8 Signings That DESTROYED Wrestling Promotions
3. CM Punk
All Elite Wrestling was a promotion built for many reasons, but it was built by a promotor more than happy to build a promotion just for CM Punk.
It took two years, an abbreviated run as a host of a shiny floor WWE show and some pandemic introspection to set the perfect 'First Dance' stage for 'The Second City Saint' to sell out the United Center in Chicago for that most famous of nights in 2021. And all couldn't have looked rosier - to paraphrase the man himself, the grass was greenest where it had been watered, and the tended-to turf was the place for Punk to instantly became the biggest star and draw in AEW. It took only half the time for him to come to hate everything about it.
There were company-wide ramifications spanning from his blow-ups in 2022 and 2023, bringing to an end an age of innocence for the nacent brand that it had done well to foster since launching in 2019. Punk's WWE return came slap-bang in the middle of the market leader's own creative revival, rubbing the company's nose further into a mess that could have been avoided with better management, communication and understanding all the way around.

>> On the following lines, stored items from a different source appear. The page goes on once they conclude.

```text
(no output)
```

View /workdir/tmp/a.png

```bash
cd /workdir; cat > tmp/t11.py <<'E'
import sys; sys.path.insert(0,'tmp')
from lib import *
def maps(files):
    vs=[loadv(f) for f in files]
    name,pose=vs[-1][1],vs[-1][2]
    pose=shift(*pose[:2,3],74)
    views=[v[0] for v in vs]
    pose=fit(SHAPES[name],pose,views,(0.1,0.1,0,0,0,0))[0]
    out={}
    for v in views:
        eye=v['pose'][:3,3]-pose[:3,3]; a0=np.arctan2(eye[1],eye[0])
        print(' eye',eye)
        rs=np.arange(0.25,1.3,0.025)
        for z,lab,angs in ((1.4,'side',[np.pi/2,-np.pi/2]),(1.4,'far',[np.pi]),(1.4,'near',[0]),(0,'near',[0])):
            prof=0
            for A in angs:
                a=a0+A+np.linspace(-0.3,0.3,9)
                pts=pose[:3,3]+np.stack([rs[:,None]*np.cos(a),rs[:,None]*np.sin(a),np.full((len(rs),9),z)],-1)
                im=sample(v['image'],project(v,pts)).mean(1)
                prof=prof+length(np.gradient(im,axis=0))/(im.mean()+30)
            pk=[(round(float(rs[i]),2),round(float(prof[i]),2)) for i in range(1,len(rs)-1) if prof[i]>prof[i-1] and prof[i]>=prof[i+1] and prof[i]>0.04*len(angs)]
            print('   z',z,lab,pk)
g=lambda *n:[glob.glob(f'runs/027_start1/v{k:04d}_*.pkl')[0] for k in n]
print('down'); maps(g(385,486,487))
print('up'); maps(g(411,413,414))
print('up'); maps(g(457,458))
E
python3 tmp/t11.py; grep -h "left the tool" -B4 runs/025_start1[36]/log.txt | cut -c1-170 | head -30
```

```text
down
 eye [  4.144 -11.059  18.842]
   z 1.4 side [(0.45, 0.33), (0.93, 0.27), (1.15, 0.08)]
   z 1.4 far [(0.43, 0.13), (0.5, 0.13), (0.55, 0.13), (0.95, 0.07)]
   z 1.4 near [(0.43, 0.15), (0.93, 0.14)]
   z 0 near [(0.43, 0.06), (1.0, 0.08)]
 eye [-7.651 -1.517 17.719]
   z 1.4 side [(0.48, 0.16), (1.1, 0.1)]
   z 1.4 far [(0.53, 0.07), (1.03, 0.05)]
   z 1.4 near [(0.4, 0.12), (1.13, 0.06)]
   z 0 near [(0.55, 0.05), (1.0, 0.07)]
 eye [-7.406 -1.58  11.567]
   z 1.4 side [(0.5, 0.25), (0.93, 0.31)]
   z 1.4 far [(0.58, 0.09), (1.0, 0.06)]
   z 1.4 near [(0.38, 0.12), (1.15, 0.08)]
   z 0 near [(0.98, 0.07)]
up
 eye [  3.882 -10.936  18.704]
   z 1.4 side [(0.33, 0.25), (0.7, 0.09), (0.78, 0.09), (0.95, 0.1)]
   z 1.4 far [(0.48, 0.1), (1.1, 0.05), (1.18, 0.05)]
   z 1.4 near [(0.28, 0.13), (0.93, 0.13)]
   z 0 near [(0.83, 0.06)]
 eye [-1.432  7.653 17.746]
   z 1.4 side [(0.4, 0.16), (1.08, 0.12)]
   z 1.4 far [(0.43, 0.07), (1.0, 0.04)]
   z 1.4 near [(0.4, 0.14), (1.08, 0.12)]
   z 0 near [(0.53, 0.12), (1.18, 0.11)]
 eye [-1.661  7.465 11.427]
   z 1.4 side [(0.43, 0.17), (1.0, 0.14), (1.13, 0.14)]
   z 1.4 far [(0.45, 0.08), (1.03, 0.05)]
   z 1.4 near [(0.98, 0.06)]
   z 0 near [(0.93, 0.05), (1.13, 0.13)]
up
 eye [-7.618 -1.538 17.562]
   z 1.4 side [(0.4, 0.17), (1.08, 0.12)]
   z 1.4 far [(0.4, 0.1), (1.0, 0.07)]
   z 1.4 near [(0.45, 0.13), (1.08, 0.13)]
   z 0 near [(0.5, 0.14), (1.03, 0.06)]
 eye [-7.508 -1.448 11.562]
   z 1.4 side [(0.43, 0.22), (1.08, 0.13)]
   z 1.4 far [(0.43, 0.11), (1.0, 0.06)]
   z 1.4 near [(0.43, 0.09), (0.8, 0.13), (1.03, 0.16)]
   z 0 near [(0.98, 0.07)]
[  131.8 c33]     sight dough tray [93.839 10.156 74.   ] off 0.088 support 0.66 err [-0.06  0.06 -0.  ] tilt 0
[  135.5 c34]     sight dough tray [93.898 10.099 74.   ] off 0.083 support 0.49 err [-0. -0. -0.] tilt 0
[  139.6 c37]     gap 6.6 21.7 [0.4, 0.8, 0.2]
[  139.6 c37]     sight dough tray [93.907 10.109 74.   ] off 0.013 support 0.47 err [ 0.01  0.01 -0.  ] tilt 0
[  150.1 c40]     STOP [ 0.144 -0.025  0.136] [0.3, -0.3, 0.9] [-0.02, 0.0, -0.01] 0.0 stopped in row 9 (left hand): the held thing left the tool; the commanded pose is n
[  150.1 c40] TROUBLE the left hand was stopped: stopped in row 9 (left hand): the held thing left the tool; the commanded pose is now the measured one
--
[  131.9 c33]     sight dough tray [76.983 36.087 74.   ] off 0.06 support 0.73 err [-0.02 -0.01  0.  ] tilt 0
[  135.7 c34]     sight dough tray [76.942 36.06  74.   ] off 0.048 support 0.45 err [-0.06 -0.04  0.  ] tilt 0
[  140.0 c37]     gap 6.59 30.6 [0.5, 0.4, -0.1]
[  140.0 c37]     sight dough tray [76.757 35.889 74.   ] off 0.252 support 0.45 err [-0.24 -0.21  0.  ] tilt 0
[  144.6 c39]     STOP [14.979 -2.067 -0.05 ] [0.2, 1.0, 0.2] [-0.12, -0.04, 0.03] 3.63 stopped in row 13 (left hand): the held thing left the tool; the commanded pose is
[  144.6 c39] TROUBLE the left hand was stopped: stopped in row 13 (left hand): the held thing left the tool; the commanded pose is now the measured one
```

The entire story has been litigated and re-litigated more times than some of the best matches and moments from Punk's mostly-outstanding AEW run. Indeed, though it took the challenger brand and its "main character" the better part of two years to emerge from under the cloud that remained, the broad erasure of several iconic CM Punk contests and promos is a notable - and some would argue fitting - consequence of the incendiary actions.